This makes me wish intensely for explicit decision criteria. Righteous by what standards? I’m busy reducing types of water use to ridiculous little symbols, but even I know that people’s preferences depend on their priorities. I wish people expressed those more clearly, from the lofty to the self-serving. With those out on the table, we would stop hearing stupid shit like “stop demonizing almonds”. I am not demonizing almonds themselves. I recognize that they are an inert and tasty nut. But a million acres of them in California violates some of my priors, such as:

  • It isn’t important to me to plant every available acre in California; it is important to me to reduce the rate of aquifer overdraft.
  •  Californian agriculture should be primarily market crops and I don’t care whether Californian agriculture feeds the rest of the world. I care intensely that it is always available to feed Californians.
  •  I am more-or-less a vegetarian non-drinker, so I don’t actually have a dog in this fight. But I sense that cheap meat and dairy and wine are more culturally important than almonds, which are a taste acquired in the past 15 years.
  • I would rather have the knowledge that we have living rivers than the knowledge that we are the primary almond producing region in the world.  (I sometimes change my mind about that right after my dog rolls in dead salmon along the American River.)
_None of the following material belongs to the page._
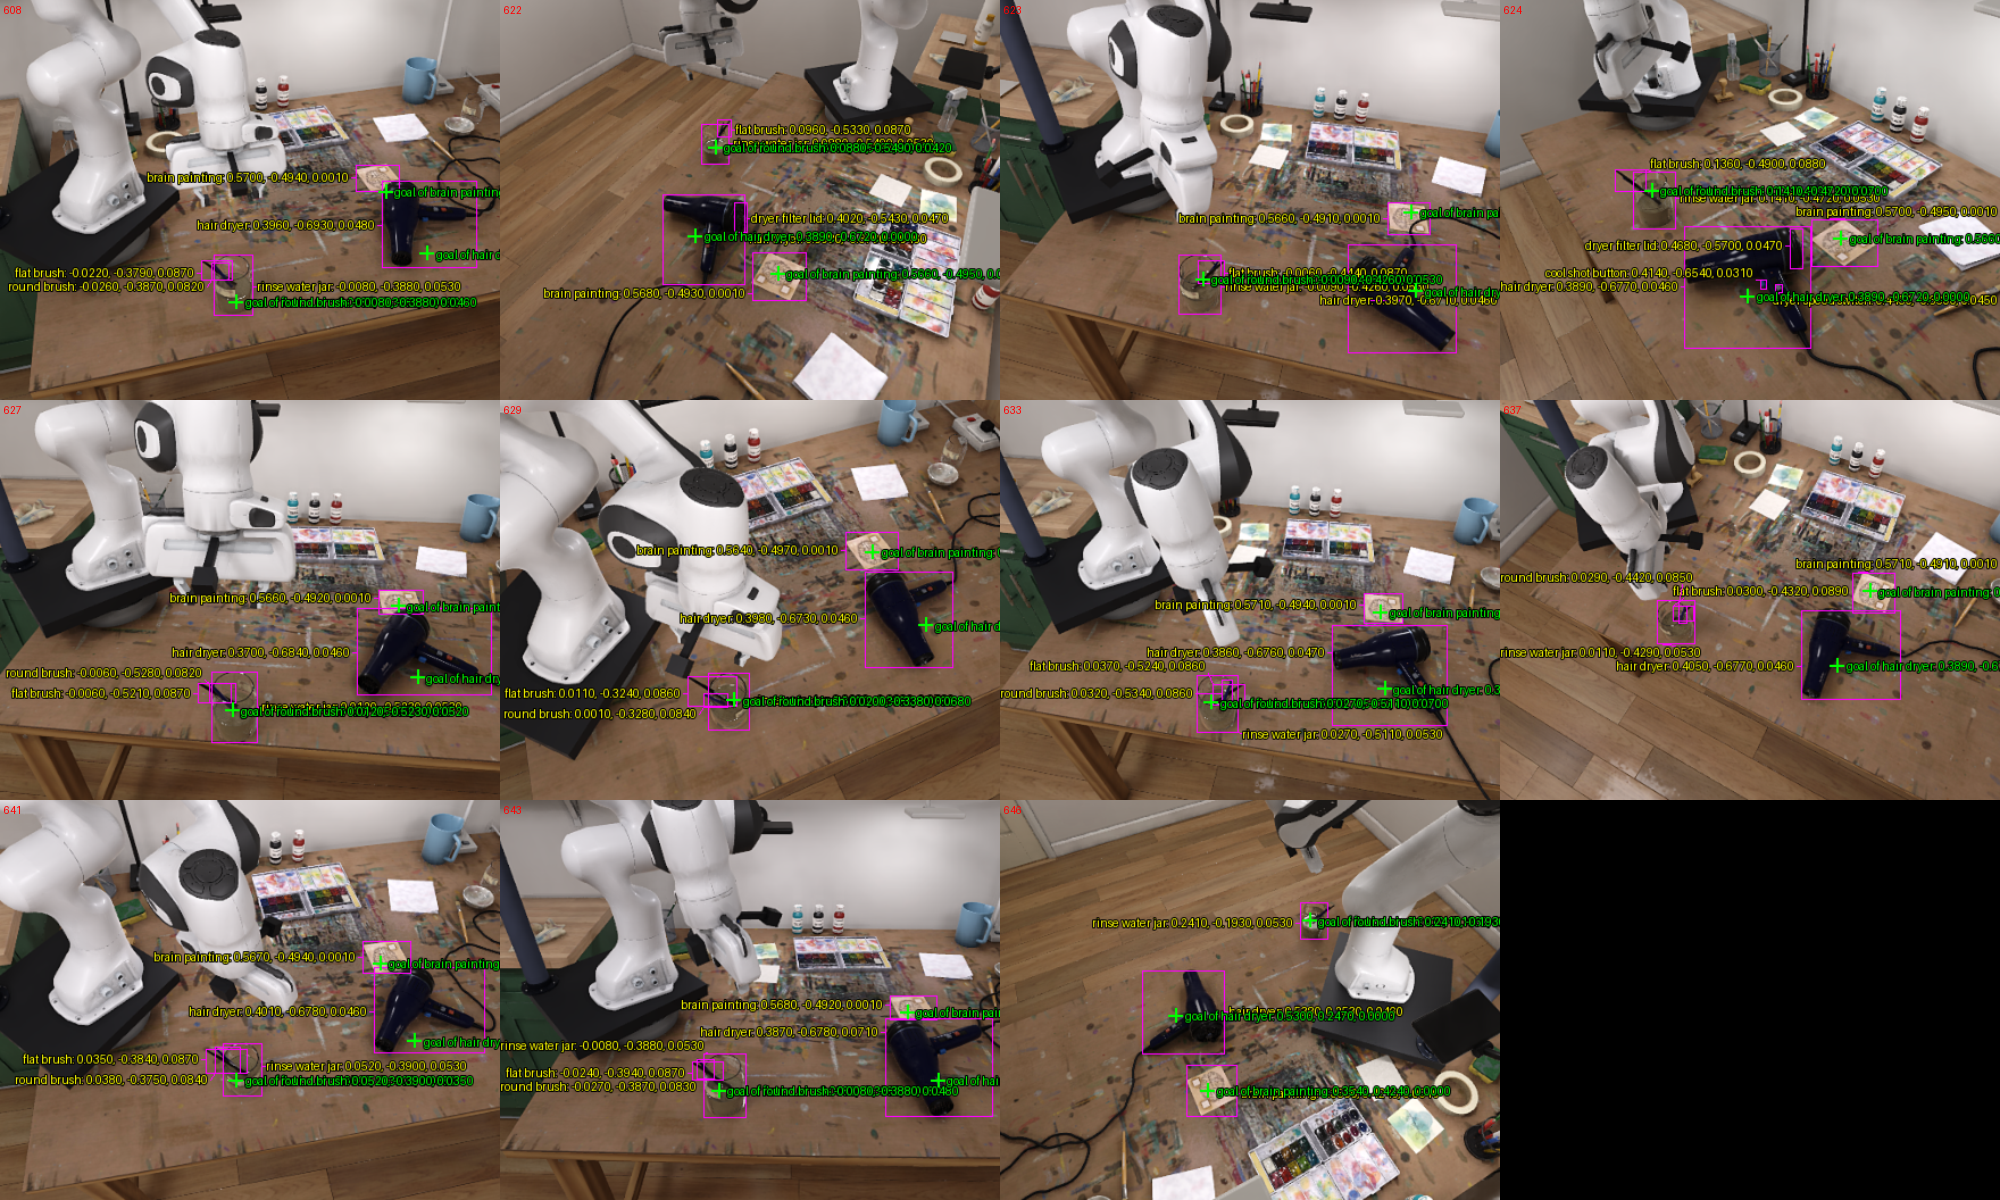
You can deduce all these from my usual arguments.  But I have to deduce the arguments for a million fucking acres of almonds and I can’t tell if I am right.

  • Planting almonds reflects some sort of farmer autonomy that is inherently valuable?  I deduce this one from cries that an almond moratorium is “un-American”.
  • If planting that many almonds is the result of “the free market”, that alone validates it as the best outcome?
  • I like almonds and want them cheap.
  • Almonds draw monetary wealth into the farming economy that is more important that the externalities? Or that money goes to more important people than the people who are damaged?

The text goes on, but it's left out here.